Fears as Ebola cases reported in rebel-held area hundred of kilometres from epicentre

Suspected Ebola cases have been reported in a rebel-held area of eastern Democratic Republic of Congo’s South Kivu province, local officials confirmed on Thursday, hundreds of kilometres from the outbreak’s epicentre.

If confirmed, these cases would signal a worrying expansion of an outbreak that experts believe circulated for around two months in Ituri province – several hundred kilometres to the north – before being detected last week. The World Health Organisation declared the outbreak of the virus’ Bundibugyo strain, for which there is no vaccine, a public health emergency of international concern at the weekend.

The outbreak ​has ⁠been linked to 139 ‌deaths and there were 600 suspected cases in eastern DRC’s Ituri and North Kivu provinces as of Wednesday, according to the WHO. Two cases have also ‌been confirmed in neighboring Uganda.

Two suspected cases ‌have been detected in South Kivu, regional health spokesperson Claude Bahizire said.

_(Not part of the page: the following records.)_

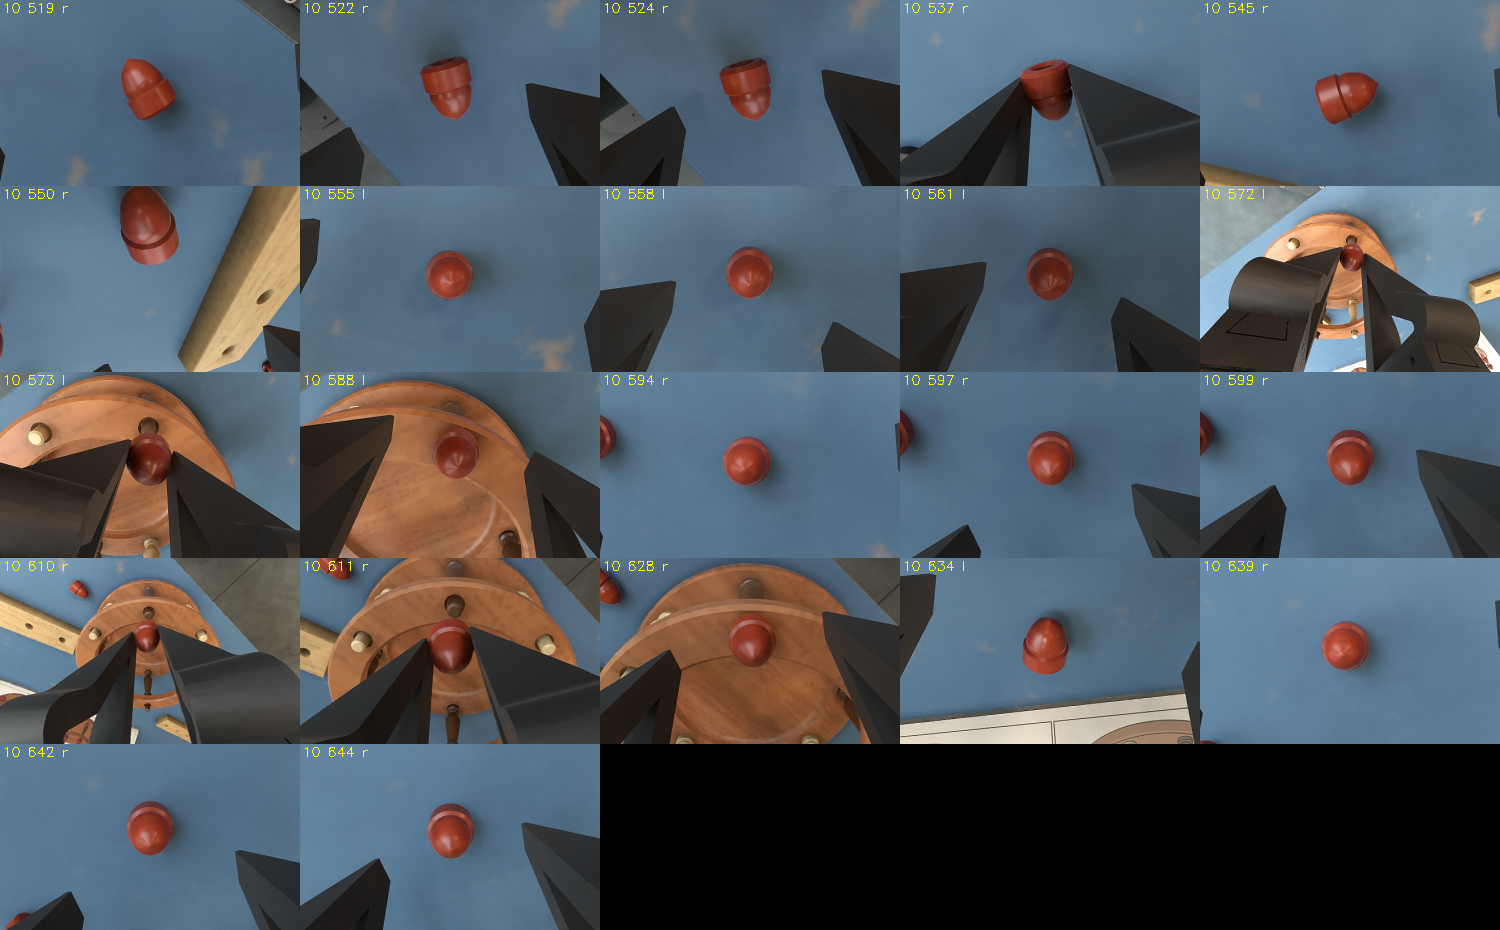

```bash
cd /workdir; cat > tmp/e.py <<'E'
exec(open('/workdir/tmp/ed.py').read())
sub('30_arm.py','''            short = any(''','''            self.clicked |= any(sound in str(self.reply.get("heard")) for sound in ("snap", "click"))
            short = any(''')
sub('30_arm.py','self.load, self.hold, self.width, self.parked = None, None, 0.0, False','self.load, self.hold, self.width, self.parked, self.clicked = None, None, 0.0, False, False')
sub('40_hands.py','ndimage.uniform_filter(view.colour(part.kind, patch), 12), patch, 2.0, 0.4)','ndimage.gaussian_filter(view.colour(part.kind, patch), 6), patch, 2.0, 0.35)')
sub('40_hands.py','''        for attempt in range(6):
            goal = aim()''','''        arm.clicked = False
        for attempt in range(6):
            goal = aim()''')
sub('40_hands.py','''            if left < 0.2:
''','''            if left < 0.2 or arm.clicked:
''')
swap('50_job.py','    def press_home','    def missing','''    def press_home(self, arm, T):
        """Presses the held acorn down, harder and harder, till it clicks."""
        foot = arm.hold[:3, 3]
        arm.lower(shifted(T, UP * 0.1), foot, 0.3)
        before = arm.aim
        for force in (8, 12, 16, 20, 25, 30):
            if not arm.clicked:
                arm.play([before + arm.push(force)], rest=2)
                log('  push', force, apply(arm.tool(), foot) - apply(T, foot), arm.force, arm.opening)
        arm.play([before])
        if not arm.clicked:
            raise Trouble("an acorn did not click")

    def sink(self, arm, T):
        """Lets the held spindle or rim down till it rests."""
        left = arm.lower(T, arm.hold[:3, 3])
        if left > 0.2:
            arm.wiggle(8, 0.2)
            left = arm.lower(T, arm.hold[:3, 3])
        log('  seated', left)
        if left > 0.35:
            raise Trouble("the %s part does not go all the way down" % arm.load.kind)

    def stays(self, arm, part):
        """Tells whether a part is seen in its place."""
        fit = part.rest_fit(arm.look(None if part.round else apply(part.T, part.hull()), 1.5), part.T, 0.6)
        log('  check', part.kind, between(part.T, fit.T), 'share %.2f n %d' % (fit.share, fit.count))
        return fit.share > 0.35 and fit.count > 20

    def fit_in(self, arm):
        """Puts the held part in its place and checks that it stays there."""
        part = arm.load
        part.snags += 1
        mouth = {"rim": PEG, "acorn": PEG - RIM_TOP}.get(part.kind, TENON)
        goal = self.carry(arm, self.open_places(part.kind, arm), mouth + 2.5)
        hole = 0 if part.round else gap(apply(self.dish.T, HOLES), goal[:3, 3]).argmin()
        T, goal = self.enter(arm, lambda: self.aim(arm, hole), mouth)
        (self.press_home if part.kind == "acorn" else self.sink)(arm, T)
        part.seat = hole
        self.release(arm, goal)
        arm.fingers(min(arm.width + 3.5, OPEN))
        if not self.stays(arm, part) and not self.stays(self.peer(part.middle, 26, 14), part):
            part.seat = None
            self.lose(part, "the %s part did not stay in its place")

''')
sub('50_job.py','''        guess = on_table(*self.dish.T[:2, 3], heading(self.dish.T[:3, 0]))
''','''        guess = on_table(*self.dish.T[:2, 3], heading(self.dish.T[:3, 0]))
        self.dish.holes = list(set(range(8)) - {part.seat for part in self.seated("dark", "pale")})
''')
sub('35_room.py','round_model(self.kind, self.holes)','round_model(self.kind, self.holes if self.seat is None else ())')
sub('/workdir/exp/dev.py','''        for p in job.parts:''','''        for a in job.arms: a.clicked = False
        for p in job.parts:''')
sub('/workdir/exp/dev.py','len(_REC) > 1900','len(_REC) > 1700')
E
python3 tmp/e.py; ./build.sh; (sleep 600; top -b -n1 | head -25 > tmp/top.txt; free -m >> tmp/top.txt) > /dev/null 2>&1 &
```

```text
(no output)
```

One died in Lwiro territory while the other is in isolation awaiting test results, he said.

Another local official, speaking on condition of anonymity, said the patient who died had recently come from Ituri.

Lwiro is controlled by the M23 rebel group, which seized control of large swathes of eastern DRC last year. An Ebola case was confirmed last week in M23-held Goma, the capital of neighbouring North Kivu province.

M23, which is backed ‌by neighbouring Rwanda, said earlier this week that it was committed ​to working with international partners to contain the outbreak.

The response has ‌been complicated by the virus’ ⁠presence in densely populated urban areas and widespread armed violence in eastern ⁠DRC.

A 2018-2020 outbreak in the region of the Zaire strain of Ebola was the second-deadliest ‌on record, killing ​nearly 2,300 people. This time, first responders say ‌they lack basic supplies, which some have ​attributed to foreign aid cuts by major international donors.

Bundibugyo virus disease (BVD) is one of the four species of orthoebolaviruse which causes Ebola, a viral haemorrhagic fever.

Bundibugyo is a less commonly encountered strain of Ebola, compared to the Zaire ebolavirus, and has caused just two previous outbreaks.

It was first detected in Uganda’s Bundibugyo district during a 2007-2008 outbreak that infected 149 people and killed 37 people. The second time was in 2012 in an outbreak in Isiro, Congo, where 57 cases and 29 deaths were reported.

The fatality rate is estimated to be between 30 per cent and 40 per cent.

As with other Ebola viruses, it is spread by contact with the blood or body fluids of a person who is infected with or has died from BVD. It is also spread by contact with contaminated objects (such as clothing, bedding, needles, and medical equipment), or by contact with animals, such as bats and nonhuman primates, that are infected with BVD.

Symptoms include fever, headache, muscle pain, weakness, diarrhea, vomiting, stomach pain, and unexplained bleeding or bruising (a late stage of illness).

There is no known vaccine or specific therapeutics against Bundibugyo virus, though early supportive care is lifesaving, according to the WHO.